Managing dredged material in the coastal zone of the Baltic Sea



This article deals with the legal and practical recommendations for the management of dredged material in the riparian countries of the Baltic Sea. The recommendations are contained in three conventions: LC, 2000. London Convention (1972), Convention on the Protection of the Marine Environment of the Baltic Sea area (Helsinki Convention) (1992), the OSPAR Convention (1972). Different approaches to evaluating the contamination level of dredge spoils, used by the Baltic Sea riparian countries, have been characterized. The differences in those approaches manifest themselves by various concentration limits for contaminants, which form a basis for the classification of dredged material as either contaminated or non-contaminated, and thus determine how the spoils will be processed further.
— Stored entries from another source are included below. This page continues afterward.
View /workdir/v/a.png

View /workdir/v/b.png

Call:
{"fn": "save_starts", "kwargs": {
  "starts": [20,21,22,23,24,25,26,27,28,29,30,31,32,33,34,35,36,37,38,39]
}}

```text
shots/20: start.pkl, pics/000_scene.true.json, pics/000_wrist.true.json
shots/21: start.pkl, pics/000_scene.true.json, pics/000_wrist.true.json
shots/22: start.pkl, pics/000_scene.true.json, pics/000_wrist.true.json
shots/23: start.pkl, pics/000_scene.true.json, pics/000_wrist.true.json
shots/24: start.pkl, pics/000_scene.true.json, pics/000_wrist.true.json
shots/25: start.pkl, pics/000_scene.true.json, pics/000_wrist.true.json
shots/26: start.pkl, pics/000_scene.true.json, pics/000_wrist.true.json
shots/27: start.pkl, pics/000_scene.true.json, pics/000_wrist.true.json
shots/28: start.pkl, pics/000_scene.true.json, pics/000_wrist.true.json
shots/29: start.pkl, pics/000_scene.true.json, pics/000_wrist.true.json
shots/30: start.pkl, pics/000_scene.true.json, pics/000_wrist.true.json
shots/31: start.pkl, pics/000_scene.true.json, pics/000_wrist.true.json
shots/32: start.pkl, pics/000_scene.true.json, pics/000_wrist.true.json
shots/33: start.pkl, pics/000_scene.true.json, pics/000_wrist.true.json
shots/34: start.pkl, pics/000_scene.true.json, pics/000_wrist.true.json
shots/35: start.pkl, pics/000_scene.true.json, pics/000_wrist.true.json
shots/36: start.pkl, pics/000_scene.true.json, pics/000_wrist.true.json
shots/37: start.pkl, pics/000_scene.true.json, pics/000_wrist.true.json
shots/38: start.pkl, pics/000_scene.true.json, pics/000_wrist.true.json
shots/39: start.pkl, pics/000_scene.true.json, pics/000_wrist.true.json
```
Based on the collected information about the concentration limits for contaminants of surface sediments in the coastal ports, it was pointed out that it is necessary to conduct routine monitoring of heavy metals, polycyclic aromatic hydrocarbons, polychlorinated biphenyls, tributyltin, and petroleum hydrocarbons in dredged sediments in all the Baltic Sea states. On the other hand, the monitoring of polychlorinated dibenzo-p-dioxins/furans, organochlorine, and organophosphoric pesticides is only needed in locations that are suspected of historical or being the local contamination sources. Due to significant economic limitations of chemical determinations, it is important to consider a simple screening test of sediment that would say whether sediment may be “contaminated” and qualifies for more detailed and costly chemical research. It may be typical basic physical-chemical analysis of sediments or ecotoxicological classification of sediments.

Despite environmentally friendly tendencies, the practical application of dredged material within the Baltic Sea area is very limited. Dredged material is most frequently stored at the specifically designated sites. From among the practical uses of dredge spoils, beach nourishment is of the highest significance.

In the conclusion, the new proposed management procedure of dredged material was presented.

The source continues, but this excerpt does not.